Il 22 marzo, avvicinandoci alla ricerca filosofica di Edith Stein, l’accento è stato posto sulle relazioni che i soggetti scelgono di costruire oltre muri, fili spinati e frontiere, con soggetti altri. Stein ci riporta a una relazione tra soggetti nel quale avviene misteriosamente un dischiudersi all’ascolto, un accoglimento reciproco e un essere-con  in cui centrale è la dimensione fenomenologica, la con-divisione dell’esperienza vissuta. Nel vissuto comune, con-diviso, i soggetti vedono l’un l’altro come io con io e tu con tu. Se le singolarità originarie non sono annullate, ma la pluralità dei rispettivi io-corpi vissuti, come unità psicofisiche irriducibili ed irripetibili restano distinti, differenti ed unici e vivono reciprocamente il sentirsi accompagnati l’uno dall’altro, si sta edificando un noi. Noi che non prevede con-fusione dei soggetti-individui, ma una connessione, un riconoscimento reciproco nel quale ha luogo e tempo, qui ed ora, l’atto empatico.

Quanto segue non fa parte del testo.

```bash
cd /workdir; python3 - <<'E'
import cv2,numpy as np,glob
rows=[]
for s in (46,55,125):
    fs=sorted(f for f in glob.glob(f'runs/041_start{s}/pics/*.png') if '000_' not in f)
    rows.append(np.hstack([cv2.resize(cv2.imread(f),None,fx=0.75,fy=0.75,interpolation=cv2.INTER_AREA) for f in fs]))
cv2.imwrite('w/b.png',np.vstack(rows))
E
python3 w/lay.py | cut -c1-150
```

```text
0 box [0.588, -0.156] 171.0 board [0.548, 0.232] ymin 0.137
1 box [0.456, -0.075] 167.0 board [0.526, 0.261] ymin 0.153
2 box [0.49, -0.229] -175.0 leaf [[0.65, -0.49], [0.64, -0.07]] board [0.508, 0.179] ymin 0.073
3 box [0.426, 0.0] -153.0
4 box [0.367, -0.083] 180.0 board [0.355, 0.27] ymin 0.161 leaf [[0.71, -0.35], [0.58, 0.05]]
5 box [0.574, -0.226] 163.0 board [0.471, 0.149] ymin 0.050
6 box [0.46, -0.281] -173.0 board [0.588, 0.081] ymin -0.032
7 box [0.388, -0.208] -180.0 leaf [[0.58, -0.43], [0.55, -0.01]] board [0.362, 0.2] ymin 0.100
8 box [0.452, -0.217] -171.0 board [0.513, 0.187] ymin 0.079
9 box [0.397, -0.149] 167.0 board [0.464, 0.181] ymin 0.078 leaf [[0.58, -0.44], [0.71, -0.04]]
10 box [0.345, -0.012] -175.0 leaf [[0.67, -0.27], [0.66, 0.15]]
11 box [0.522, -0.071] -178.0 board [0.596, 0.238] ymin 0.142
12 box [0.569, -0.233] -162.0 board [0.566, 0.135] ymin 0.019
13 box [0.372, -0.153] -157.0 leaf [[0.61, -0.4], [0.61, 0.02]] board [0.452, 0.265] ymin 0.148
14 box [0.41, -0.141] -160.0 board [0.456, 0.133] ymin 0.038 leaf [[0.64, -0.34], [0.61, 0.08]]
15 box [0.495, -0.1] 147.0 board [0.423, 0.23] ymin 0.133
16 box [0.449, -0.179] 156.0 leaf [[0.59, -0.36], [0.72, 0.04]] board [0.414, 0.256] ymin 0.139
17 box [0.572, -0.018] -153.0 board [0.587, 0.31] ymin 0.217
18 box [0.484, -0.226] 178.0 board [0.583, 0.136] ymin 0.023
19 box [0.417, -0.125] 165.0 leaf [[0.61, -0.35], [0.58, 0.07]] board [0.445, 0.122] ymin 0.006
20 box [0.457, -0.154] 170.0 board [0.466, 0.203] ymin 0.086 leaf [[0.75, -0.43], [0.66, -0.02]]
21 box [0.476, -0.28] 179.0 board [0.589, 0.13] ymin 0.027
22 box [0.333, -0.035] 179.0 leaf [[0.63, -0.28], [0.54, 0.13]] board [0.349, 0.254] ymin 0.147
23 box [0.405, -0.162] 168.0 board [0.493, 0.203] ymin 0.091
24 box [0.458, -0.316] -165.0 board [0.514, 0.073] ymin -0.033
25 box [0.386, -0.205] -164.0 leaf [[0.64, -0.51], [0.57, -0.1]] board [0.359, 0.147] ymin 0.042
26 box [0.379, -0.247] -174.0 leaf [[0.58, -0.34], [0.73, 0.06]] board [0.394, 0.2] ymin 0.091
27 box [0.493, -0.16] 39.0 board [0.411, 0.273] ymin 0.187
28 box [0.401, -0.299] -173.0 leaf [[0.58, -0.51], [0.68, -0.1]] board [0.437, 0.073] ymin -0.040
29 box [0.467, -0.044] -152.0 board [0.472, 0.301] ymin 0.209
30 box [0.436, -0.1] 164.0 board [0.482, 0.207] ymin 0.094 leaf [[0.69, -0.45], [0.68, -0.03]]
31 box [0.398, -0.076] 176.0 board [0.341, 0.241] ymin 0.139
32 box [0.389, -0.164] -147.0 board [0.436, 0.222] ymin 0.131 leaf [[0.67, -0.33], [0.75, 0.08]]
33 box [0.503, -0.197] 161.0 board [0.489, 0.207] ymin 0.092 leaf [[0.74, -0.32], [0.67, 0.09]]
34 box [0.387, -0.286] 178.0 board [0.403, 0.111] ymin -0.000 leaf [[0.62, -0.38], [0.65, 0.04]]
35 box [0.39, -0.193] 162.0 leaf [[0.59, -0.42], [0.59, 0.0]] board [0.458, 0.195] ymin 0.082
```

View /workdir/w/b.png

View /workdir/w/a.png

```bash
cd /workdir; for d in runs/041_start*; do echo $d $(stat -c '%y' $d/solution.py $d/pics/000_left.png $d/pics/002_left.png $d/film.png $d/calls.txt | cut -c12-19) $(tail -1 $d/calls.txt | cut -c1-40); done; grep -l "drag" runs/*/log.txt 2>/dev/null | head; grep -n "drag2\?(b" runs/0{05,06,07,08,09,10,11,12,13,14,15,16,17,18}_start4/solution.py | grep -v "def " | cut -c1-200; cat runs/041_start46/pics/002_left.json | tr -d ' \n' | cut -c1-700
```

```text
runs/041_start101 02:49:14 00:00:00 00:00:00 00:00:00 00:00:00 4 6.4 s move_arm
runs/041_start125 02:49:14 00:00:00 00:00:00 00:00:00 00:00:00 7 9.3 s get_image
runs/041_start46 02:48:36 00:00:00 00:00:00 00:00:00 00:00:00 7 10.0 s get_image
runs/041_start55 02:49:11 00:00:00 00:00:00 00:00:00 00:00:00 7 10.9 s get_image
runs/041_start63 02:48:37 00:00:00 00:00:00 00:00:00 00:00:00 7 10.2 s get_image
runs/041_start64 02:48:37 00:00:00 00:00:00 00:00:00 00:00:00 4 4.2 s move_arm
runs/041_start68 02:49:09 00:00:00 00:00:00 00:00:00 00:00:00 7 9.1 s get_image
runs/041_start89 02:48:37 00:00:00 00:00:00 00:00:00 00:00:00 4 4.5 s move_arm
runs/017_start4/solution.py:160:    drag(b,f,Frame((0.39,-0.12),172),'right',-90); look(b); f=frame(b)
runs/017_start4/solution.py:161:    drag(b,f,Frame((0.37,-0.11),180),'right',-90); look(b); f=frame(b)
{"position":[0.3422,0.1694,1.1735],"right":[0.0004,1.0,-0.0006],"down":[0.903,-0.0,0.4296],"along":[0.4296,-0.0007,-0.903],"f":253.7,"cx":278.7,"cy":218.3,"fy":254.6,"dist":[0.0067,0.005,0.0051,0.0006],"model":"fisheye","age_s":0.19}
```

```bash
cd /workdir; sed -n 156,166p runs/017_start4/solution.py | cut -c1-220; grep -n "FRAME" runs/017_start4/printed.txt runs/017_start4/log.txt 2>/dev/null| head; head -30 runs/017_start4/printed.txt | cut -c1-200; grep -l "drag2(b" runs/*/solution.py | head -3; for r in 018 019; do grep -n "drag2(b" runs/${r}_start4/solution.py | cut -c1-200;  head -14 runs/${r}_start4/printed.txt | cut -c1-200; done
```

Empatia (Einfühlung), diviene, in partenza fare esperienza del limite, riconoscere di essere fragilmente limitati, vissuto esperienziale che fa del limite una via possibile per vedere al di là del proprio essere io.  Empatia rispetto all’ambiente e al mondo circostante che i soggetti abitano, prevede pertanto lo stupore della caduta di corazze e maschere per ritrovarsi per come si è, al cospetto di sguardi orizzontali che disarmano. Rammemorando l’esempio della Stein in Il problema dell’empatia del 1917 per comprendere ciò che intende per empatia: «Un amico viene da me e mi dice di aver perduto un fratello e io mi rendo conto del suo dolore. Che cos’è questo rendersi conto?» Empatia che non può essere unipatia (Eins-fühlung = sentirsi uno), ma atto di accoglimento di qualcosa che è altro-da-me, quindi, cogliere ed accogliere il dolore come suo dolore che non si riduce unicamente al mio dolore; il modo di viverlo è differente seppure il vissuto sia comune. Empatia come atto che non si esaurisce nei soggetti ma che si crea e ricrea una condizione nuova intersoggettiva che ha in sé il germoglio di un potenziale essere comunità plurale.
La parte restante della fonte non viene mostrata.